Lets visualize how server side is going to process the request once it receives the batch PUT resource if the certain data elements such as prescriber and patient are repeated. When the process reaches resource reference such as prescriber at individual Prescription resource level, if the backend data model is one-to-one between prescription and medication,  then it is straightforward, it simply persists the cuurent resource data.

However if the data model is one-to-many where the prescriber is by default associated at parent level, then it needs to navigate up to batch level to check whether the prescriber at batch level is the same as the one in the current individual Prescription resource level. If prescriber value is the same, then it can safely persist the data. However if it is different, then it needs to create a new parent (primary key table) in the data model, and then persists the current resource data as its child (foreign key table), or it might just reject the whole message in this situation if business rule does not allow this kind of request where the prescriber is different between parent and child, but nevertheless it still needs to perform the above validation to ensure the received data comforms to the business validation rules.
So in nut shell, the server side still goes through the same processing mechanism similar to context conduction-"OP". Of course we can further simplify the context conduction, only propagation without the ability to override, then it is the main stream idea in typical relation database design such as order and order line item.

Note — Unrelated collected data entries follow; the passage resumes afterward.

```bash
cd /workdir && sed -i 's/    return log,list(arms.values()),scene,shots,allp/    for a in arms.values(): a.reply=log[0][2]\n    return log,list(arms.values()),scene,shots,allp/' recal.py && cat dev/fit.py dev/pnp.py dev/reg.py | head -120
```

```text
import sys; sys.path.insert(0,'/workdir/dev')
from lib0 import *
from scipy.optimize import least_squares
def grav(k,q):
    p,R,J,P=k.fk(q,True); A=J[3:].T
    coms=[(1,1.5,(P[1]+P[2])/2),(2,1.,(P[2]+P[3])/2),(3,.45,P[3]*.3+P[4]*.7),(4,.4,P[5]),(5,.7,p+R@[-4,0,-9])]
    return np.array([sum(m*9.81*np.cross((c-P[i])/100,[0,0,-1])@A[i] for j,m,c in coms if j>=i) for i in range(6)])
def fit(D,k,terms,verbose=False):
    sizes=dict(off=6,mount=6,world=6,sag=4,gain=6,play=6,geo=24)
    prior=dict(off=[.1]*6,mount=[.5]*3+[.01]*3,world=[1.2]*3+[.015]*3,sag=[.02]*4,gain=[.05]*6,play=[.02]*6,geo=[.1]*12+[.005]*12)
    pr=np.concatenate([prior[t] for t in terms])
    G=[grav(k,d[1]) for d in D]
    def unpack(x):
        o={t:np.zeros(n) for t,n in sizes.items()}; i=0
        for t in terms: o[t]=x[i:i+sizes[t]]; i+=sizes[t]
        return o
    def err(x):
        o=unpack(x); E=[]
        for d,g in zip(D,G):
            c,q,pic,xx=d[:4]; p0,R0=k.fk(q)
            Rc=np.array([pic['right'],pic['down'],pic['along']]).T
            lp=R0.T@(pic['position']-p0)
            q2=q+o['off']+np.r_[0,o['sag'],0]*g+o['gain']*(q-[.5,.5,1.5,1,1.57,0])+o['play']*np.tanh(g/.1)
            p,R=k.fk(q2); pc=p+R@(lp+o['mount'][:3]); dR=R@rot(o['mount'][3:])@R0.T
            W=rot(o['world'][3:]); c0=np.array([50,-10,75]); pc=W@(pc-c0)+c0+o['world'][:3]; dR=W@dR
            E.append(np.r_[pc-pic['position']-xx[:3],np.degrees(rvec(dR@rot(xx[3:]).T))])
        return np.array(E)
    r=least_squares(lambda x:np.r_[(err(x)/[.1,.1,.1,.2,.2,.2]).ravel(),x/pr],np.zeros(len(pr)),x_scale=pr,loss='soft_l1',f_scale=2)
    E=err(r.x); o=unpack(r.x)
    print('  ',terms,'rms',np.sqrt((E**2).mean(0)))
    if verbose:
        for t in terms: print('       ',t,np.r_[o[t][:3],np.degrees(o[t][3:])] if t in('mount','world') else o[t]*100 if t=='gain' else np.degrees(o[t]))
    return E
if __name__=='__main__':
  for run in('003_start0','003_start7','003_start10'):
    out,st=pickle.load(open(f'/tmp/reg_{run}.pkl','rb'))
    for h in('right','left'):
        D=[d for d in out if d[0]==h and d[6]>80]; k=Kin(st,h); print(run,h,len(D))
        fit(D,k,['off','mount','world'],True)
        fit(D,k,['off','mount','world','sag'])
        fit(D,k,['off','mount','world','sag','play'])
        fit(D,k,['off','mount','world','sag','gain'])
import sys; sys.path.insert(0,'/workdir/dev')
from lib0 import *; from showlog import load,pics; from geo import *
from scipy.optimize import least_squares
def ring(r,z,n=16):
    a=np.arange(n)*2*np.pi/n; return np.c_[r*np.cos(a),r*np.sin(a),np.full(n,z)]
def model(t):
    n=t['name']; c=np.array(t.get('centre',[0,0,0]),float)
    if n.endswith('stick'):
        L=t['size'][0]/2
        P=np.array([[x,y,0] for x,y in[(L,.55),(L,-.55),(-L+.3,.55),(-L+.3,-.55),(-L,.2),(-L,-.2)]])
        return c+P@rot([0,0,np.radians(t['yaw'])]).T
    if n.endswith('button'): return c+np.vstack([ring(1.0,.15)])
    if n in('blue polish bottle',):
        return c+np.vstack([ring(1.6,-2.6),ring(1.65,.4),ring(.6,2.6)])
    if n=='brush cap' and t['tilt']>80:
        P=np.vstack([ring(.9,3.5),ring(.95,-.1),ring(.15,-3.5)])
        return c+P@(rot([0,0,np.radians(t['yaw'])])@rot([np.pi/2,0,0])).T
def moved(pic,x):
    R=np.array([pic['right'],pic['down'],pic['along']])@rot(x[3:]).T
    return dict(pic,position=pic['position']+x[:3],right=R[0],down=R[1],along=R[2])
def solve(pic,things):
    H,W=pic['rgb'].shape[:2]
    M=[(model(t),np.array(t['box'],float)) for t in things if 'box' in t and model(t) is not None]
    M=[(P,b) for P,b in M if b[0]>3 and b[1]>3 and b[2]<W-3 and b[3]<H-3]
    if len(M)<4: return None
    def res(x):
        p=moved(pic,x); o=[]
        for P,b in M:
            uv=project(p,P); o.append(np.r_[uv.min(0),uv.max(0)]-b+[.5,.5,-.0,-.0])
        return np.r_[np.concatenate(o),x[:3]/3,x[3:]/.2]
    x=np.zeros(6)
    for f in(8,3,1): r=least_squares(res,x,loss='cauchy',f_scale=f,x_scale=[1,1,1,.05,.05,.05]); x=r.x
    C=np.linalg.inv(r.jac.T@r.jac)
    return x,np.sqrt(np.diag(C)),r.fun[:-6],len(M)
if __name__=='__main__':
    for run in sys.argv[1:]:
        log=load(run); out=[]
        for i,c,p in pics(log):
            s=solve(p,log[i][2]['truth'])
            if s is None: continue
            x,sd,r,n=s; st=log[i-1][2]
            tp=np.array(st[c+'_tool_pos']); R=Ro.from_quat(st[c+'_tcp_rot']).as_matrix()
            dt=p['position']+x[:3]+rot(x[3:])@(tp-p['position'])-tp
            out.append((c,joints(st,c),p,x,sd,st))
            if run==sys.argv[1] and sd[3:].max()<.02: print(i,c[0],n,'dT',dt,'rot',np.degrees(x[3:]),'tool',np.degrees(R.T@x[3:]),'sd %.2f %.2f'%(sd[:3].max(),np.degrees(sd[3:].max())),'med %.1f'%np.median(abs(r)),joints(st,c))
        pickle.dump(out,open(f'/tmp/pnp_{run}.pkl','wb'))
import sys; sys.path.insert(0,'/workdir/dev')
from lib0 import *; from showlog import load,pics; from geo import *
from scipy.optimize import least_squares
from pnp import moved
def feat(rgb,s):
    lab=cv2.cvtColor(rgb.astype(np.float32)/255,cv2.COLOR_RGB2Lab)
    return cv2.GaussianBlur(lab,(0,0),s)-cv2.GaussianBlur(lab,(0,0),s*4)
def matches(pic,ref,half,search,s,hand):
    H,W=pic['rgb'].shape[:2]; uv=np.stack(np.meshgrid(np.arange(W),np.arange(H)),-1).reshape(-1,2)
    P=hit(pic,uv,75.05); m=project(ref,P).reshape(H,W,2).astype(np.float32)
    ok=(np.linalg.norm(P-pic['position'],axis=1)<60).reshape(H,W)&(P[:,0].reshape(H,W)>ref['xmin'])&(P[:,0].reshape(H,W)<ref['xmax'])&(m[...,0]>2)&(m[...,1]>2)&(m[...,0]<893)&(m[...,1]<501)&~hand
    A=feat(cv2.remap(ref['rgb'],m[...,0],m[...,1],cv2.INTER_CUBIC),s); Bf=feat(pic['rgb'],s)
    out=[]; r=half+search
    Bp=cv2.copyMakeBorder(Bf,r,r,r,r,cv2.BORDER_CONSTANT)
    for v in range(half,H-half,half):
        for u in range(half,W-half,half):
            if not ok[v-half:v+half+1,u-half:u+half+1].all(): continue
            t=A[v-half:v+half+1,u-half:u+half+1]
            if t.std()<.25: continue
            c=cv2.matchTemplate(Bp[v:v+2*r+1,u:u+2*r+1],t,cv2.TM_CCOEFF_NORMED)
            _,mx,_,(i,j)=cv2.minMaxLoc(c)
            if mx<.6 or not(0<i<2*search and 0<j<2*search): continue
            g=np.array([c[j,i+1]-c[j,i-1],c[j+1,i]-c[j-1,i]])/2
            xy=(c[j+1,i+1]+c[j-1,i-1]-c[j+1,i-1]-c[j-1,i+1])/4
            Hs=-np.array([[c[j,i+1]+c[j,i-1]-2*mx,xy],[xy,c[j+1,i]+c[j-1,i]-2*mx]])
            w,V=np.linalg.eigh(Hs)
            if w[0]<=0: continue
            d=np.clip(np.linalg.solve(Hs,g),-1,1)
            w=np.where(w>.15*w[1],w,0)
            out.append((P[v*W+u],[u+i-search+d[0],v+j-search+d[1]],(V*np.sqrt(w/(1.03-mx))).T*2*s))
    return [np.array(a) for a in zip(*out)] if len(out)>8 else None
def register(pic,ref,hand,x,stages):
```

It is true that how data is persisted is outside FHIR concern or any exchange format design, but the design of exchange format needs to enable the efficient processing of the data on server wide regardless of the data model. With the current design, the FHIR resource is more efficiently processed if the data model is one-to-one between prescription and medicine, bulky if it is one-to-many between prescription and medicine. 

So this part of my concern still remains, what is your view?